The tails of many deep-sea species are easily broken off when caught by a trawl (ICES 2012). Without its tail, an individual’s total length (tip of snout to end of tail) cannot be measured, so for 39% of the study species, standard length (tip of snout to start of tail), pre-anal fin length (tip of snout to first ray of anal fin), or pre-supra caudal fin length (tip of snout to start of supra caudal fin) is measured, depending on what species it is (ICES 2012). The measured lengths can then be multiplied by a conversion factor in order to predict the total length. Conversion factors were calculated from a subset of individuals caught on the survey for which total length was available. TL = total length; SL = standard length; PAFL = pre-anal fin length; PSCFL = pre-supra caudal fin length.

DOI: 10.7717/peerj.2387/supp-2

The Pearson’s product-moment correlation coefficient between each measure of diversity, mean trait values, and standard deviation of trait values.
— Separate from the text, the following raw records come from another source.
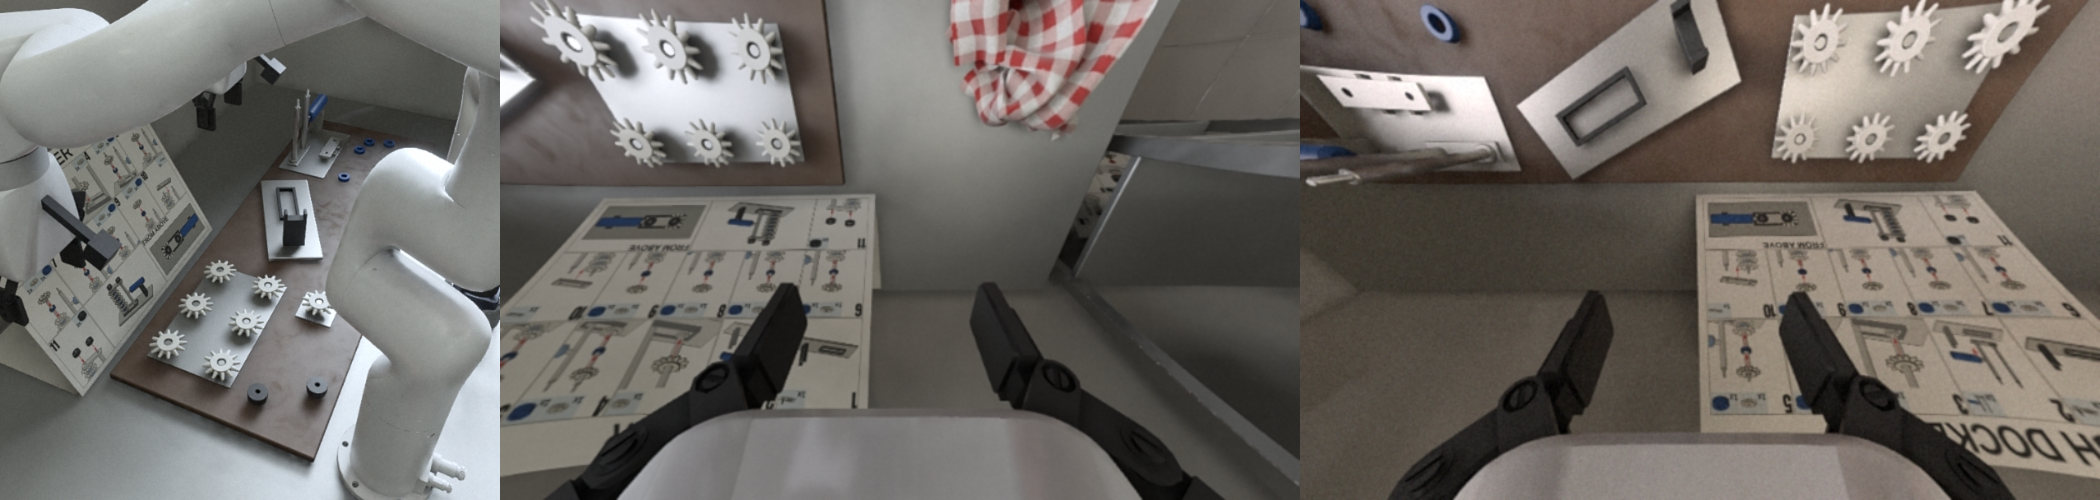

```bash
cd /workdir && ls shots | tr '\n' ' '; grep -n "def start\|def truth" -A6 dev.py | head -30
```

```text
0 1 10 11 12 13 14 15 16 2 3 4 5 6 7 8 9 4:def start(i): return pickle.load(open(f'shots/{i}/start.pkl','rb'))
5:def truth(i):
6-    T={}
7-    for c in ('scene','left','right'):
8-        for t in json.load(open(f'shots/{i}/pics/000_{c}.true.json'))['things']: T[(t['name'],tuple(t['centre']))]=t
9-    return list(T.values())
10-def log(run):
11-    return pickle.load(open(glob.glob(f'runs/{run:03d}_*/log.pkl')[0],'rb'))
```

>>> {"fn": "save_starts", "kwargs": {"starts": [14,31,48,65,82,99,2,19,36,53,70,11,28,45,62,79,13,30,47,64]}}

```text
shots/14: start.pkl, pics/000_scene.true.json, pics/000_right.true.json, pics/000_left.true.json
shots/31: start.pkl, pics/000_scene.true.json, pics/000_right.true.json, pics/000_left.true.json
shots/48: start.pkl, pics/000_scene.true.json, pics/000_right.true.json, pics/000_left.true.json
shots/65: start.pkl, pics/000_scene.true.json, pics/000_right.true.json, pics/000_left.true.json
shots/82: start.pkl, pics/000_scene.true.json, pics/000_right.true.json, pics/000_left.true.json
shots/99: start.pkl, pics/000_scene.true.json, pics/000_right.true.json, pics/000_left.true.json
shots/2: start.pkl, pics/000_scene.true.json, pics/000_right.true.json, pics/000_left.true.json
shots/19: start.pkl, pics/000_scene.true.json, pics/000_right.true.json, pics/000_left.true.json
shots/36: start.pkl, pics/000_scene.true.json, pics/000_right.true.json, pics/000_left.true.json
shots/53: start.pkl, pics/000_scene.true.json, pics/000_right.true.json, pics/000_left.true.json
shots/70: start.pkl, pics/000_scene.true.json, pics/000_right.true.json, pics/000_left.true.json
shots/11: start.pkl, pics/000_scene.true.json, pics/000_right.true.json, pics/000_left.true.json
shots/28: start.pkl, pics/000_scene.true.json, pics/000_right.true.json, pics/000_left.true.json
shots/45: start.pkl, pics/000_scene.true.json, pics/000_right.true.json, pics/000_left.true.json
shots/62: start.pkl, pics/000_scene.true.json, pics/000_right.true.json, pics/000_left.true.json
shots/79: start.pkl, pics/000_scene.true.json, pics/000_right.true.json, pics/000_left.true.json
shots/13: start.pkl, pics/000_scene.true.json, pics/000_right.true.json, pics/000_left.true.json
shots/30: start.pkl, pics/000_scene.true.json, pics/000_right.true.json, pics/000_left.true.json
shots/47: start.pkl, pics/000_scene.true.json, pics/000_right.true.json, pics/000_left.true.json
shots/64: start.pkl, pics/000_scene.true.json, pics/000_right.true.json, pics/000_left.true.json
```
Trait definitions and units are those defined throughout the main manuscript.

DOI: 10.7717/peerj.2387/supp-3

The relationships between each of the continuous trait variables included in the calculation of functional diversity.

Angle of mouth in relation to lateral line (°); relative surface area of mouth protrusion (cm2/cm); caudal fin aspect ratio (cm2/cm2/cm); relative eye size (cm/cm); relative head size (cm/cm); relative gape size (mm2/cm); Lmax (cm). Please refer to Fig. 2 and Table 2 for definitions and calculations of traits. The statistical correlations between variables were all less than 0.7, and 15/21 correlations were less than 0.5.